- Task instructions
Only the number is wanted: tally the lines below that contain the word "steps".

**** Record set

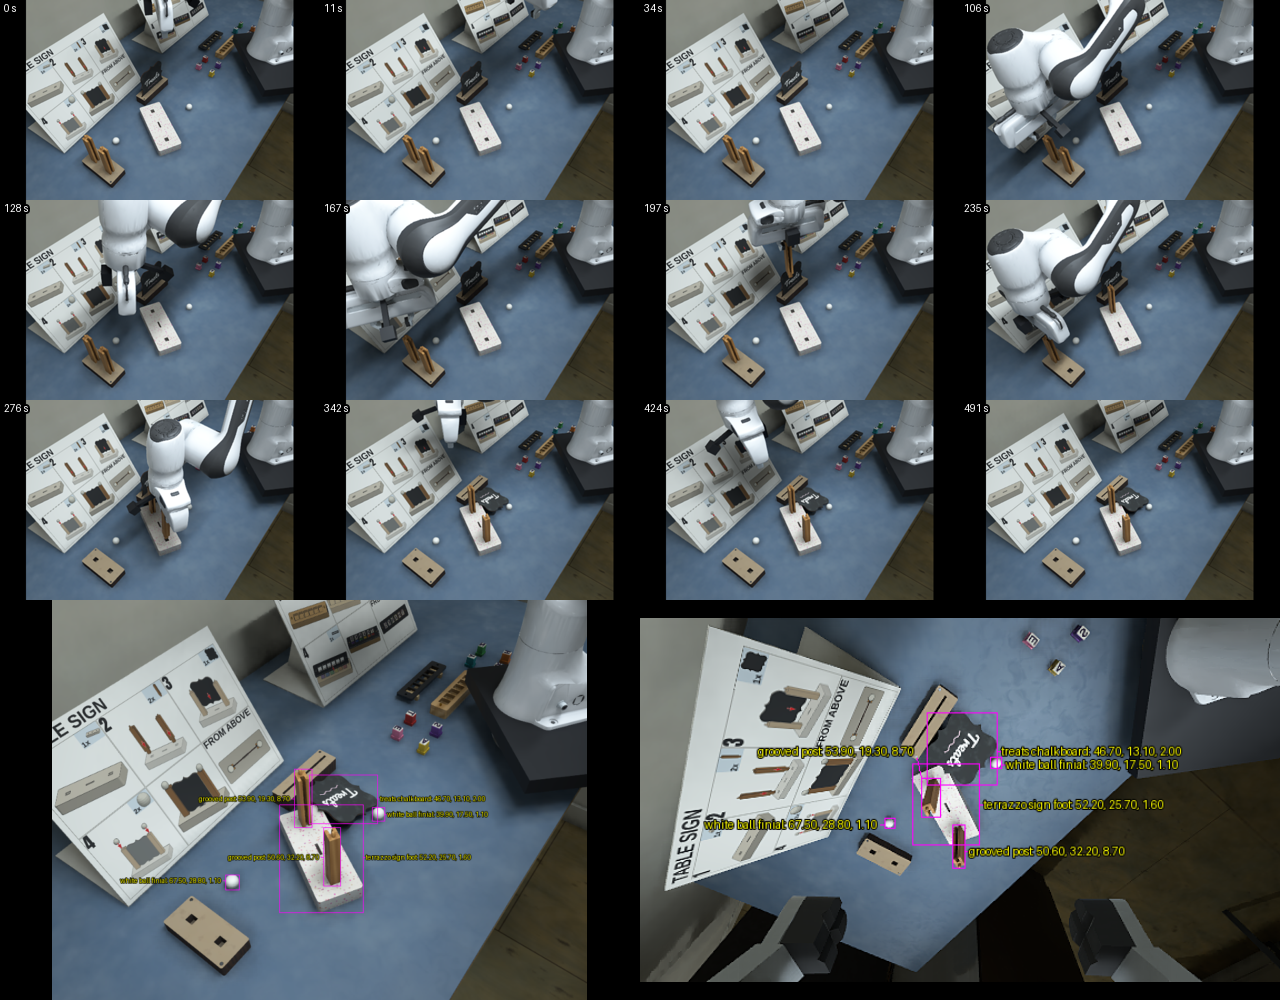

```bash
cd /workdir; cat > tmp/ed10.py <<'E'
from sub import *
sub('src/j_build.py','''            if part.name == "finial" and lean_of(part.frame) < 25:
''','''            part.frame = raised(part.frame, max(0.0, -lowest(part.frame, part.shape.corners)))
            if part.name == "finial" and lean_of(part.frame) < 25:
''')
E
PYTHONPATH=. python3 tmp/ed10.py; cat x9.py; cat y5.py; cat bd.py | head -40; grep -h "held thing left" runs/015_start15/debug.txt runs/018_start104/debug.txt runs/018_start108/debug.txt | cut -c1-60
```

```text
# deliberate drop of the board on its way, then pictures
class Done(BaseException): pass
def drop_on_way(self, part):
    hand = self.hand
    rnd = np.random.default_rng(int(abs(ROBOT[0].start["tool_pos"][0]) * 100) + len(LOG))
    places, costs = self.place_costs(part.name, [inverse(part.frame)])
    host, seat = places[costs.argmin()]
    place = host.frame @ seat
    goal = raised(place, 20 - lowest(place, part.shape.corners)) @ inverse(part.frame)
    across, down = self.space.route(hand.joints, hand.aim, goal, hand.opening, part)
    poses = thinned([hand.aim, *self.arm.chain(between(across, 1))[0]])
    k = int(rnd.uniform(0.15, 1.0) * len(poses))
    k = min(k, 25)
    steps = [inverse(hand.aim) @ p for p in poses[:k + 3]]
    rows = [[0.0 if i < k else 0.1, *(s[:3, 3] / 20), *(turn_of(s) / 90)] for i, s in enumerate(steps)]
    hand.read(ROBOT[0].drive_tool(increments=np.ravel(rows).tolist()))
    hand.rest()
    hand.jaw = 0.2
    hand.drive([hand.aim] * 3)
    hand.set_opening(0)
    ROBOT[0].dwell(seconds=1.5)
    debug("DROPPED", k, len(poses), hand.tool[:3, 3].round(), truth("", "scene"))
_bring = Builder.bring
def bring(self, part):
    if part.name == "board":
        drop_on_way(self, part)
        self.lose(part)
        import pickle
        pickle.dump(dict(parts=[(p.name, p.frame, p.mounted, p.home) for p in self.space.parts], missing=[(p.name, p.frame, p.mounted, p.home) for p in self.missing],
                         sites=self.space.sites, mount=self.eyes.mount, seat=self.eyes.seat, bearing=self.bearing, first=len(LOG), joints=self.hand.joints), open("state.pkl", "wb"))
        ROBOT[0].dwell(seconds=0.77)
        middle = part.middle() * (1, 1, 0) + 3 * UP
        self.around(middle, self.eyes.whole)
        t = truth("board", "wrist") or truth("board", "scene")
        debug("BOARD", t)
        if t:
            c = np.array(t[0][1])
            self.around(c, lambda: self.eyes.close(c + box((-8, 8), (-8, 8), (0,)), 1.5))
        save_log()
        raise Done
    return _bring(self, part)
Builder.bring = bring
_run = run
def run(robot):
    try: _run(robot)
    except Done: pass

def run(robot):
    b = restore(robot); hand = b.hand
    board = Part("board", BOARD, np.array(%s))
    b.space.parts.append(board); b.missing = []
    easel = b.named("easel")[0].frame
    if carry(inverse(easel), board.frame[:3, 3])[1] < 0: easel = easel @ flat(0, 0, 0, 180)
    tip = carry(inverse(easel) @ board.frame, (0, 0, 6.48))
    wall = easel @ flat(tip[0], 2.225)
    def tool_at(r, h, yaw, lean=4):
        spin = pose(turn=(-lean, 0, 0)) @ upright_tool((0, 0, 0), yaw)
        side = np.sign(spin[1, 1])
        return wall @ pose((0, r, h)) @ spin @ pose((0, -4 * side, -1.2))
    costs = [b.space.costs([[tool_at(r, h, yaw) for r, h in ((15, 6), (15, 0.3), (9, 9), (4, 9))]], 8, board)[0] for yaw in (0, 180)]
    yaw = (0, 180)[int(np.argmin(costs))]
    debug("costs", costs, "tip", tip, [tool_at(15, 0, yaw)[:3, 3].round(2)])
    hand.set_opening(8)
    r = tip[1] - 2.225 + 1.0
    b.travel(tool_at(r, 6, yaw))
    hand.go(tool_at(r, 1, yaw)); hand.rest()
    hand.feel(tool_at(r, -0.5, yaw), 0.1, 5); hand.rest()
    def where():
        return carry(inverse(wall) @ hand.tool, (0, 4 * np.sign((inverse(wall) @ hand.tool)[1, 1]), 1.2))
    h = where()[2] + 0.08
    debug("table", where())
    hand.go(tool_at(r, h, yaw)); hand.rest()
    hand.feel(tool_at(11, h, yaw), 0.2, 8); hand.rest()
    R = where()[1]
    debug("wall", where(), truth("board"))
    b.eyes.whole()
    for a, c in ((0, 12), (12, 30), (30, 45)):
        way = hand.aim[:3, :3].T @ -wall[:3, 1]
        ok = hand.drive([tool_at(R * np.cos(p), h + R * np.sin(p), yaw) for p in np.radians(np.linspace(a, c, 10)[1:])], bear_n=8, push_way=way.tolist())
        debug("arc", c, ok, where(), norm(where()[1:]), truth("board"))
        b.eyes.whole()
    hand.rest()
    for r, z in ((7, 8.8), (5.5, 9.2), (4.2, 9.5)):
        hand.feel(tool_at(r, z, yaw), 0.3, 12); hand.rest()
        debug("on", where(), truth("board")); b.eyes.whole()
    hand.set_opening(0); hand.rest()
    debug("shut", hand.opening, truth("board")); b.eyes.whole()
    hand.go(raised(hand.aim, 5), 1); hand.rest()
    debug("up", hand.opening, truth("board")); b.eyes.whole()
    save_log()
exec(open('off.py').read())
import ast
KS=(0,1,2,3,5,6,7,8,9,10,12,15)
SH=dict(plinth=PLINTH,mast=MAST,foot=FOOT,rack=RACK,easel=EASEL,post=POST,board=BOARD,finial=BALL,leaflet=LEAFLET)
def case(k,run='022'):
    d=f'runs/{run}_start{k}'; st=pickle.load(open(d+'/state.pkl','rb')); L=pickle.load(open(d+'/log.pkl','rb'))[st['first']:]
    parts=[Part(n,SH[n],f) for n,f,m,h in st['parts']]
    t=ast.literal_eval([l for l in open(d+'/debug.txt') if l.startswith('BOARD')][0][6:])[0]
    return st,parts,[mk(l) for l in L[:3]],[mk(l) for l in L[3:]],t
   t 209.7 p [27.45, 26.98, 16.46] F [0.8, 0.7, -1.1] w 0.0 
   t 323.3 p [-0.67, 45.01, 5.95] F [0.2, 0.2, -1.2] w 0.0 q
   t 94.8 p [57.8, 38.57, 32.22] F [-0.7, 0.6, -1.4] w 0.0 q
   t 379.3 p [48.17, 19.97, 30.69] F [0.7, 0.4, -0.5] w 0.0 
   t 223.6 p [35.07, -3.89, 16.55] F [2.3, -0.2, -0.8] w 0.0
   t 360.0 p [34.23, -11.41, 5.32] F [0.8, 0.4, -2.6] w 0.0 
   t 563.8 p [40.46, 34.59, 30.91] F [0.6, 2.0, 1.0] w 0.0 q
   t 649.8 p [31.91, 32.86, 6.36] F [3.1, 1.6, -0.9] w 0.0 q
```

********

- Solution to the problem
2